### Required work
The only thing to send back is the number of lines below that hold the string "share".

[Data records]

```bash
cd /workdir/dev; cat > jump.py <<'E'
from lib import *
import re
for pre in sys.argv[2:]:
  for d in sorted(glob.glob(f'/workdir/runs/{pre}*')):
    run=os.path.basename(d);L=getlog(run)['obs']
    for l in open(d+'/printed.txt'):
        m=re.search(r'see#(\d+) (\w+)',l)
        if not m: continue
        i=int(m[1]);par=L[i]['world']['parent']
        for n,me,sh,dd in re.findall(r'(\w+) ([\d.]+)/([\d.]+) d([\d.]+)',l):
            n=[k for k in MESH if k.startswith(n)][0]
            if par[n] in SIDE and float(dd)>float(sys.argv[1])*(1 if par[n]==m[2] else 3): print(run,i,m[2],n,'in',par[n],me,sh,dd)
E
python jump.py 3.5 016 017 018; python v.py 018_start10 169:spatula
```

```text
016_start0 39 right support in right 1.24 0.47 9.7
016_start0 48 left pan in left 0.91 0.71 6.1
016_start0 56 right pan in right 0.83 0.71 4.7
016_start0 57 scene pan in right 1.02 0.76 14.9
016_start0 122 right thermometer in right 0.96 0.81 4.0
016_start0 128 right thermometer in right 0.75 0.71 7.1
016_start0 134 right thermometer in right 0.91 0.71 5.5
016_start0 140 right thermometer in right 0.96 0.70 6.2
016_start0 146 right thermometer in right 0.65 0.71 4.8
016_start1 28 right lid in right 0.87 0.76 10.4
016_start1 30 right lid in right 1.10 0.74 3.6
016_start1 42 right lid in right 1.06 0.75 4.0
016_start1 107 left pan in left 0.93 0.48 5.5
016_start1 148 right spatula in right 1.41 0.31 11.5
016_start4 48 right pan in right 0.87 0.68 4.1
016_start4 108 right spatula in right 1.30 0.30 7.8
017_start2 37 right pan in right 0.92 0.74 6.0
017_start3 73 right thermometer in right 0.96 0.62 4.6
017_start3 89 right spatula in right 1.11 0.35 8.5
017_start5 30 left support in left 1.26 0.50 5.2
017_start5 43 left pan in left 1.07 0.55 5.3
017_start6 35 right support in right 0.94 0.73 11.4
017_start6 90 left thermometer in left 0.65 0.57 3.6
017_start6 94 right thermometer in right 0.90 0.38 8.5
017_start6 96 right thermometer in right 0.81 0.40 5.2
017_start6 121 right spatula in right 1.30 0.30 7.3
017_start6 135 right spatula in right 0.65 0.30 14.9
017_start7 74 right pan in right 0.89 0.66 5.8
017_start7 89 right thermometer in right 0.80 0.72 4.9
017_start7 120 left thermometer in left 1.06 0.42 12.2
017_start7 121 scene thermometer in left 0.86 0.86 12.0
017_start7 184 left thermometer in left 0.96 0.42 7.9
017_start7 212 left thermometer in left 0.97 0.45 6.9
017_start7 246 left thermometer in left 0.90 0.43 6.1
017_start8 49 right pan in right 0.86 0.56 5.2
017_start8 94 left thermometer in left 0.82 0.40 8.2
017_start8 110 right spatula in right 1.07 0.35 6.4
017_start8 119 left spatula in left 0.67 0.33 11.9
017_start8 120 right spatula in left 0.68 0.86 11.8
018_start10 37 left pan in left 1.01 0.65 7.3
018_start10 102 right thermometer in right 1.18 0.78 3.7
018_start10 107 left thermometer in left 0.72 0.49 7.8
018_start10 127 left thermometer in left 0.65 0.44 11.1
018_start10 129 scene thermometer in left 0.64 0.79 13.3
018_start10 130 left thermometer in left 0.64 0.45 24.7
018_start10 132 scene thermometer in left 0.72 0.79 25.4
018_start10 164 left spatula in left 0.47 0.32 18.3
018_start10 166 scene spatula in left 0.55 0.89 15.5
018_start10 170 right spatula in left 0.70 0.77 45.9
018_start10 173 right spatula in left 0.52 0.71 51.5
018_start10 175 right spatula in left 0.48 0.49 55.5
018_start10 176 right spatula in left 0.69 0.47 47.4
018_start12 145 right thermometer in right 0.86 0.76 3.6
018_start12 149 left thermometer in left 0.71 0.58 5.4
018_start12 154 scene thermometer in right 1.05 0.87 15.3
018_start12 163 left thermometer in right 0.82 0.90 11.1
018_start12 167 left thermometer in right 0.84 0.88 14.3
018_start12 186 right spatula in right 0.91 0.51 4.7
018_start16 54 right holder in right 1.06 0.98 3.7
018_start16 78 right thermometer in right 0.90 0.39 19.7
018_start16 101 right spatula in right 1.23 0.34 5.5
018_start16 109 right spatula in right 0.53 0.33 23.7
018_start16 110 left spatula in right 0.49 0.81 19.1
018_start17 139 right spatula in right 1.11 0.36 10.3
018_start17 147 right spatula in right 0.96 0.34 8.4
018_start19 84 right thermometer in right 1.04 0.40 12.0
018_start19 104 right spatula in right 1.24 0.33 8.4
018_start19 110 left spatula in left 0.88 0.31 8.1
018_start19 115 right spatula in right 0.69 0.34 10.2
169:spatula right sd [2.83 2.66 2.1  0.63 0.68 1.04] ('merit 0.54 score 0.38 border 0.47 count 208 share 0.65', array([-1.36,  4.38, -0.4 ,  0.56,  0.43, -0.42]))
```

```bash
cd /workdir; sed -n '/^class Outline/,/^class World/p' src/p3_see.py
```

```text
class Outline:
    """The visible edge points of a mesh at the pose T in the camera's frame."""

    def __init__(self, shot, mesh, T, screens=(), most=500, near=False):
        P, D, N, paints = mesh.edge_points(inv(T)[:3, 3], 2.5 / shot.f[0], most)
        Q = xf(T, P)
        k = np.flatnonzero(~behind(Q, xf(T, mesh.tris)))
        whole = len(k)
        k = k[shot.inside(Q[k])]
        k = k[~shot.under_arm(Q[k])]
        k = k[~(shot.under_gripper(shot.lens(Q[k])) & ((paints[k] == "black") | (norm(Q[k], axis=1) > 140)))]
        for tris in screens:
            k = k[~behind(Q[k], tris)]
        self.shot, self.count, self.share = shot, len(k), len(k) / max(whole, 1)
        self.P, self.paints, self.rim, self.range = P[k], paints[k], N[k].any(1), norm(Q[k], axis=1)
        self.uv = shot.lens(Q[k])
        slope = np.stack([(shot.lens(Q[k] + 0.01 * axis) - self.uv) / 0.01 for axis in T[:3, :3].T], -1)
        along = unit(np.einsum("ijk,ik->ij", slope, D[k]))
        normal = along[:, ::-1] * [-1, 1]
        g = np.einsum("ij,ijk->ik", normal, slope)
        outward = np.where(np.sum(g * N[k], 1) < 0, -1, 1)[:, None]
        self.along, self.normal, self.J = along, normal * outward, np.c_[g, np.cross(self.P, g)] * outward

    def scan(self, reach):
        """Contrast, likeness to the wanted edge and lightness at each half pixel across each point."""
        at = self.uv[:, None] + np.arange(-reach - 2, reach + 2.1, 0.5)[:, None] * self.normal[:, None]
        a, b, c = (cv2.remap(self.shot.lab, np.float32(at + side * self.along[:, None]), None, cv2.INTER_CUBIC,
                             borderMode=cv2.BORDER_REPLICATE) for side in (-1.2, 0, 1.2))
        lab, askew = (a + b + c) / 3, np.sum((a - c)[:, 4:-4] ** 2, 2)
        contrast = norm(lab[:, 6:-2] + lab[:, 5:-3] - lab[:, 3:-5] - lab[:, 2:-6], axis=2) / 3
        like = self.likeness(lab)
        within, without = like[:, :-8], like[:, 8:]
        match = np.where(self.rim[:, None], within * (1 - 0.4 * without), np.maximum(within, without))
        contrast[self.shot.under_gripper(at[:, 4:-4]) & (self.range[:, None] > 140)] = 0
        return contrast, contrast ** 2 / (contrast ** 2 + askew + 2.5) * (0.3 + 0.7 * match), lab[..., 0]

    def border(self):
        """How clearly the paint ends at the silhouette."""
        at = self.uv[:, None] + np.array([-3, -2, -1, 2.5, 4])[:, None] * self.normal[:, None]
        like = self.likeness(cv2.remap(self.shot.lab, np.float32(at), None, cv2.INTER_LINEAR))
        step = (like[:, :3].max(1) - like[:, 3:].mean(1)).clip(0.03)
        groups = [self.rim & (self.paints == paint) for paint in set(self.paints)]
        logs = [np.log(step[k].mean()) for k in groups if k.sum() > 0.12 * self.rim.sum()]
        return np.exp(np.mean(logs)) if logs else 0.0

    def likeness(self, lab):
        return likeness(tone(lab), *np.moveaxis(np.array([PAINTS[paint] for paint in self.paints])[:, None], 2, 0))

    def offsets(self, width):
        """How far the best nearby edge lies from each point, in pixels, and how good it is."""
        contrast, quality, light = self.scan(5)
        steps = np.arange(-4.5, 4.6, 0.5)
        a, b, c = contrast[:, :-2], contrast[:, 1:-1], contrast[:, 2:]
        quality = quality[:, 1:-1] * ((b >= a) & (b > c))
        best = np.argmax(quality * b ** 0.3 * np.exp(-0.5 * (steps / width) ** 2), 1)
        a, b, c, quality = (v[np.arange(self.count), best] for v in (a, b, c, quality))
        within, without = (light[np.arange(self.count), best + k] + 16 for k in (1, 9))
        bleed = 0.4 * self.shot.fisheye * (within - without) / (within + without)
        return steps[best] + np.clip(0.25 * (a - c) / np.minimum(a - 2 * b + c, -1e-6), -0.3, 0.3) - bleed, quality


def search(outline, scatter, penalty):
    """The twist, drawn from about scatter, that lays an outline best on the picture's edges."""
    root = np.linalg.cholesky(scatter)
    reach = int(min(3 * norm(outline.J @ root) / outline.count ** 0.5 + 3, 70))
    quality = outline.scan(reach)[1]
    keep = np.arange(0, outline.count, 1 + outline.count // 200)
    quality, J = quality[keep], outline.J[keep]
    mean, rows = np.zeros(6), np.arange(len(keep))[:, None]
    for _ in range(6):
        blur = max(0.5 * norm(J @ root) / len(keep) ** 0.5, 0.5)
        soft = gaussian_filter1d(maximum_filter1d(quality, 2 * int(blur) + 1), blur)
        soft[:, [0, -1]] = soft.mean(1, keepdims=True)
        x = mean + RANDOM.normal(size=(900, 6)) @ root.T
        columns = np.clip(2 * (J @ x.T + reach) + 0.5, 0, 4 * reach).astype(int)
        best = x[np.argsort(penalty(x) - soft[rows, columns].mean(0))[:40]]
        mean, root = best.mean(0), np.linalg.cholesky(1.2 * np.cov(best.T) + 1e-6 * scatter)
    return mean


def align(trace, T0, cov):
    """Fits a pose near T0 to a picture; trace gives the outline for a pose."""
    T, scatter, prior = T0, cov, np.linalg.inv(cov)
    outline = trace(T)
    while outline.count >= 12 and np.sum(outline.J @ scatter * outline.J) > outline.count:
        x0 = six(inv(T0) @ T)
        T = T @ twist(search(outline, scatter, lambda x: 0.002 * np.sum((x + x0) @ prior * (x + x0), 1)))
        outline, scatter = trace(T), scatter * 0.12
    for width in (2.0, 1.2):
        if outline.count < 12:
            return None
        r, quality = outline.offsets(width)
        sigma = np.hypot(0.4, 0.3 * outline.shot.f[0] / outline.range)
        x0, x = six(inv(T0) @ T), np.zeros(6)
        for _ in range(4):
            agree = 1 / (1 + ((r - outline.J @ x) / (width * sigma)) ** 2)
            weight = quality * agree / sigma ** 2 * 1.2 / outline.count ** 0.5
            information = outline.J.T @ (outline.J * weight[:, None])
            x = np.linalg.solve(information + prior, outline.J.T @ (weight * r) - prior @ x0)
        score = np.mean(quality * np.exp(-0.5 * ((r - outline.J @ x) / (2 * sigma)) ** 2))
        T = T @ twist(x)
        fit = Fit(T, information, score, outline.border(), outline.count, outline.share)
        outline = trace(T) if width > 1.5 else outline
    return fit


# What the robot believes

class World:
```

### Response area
3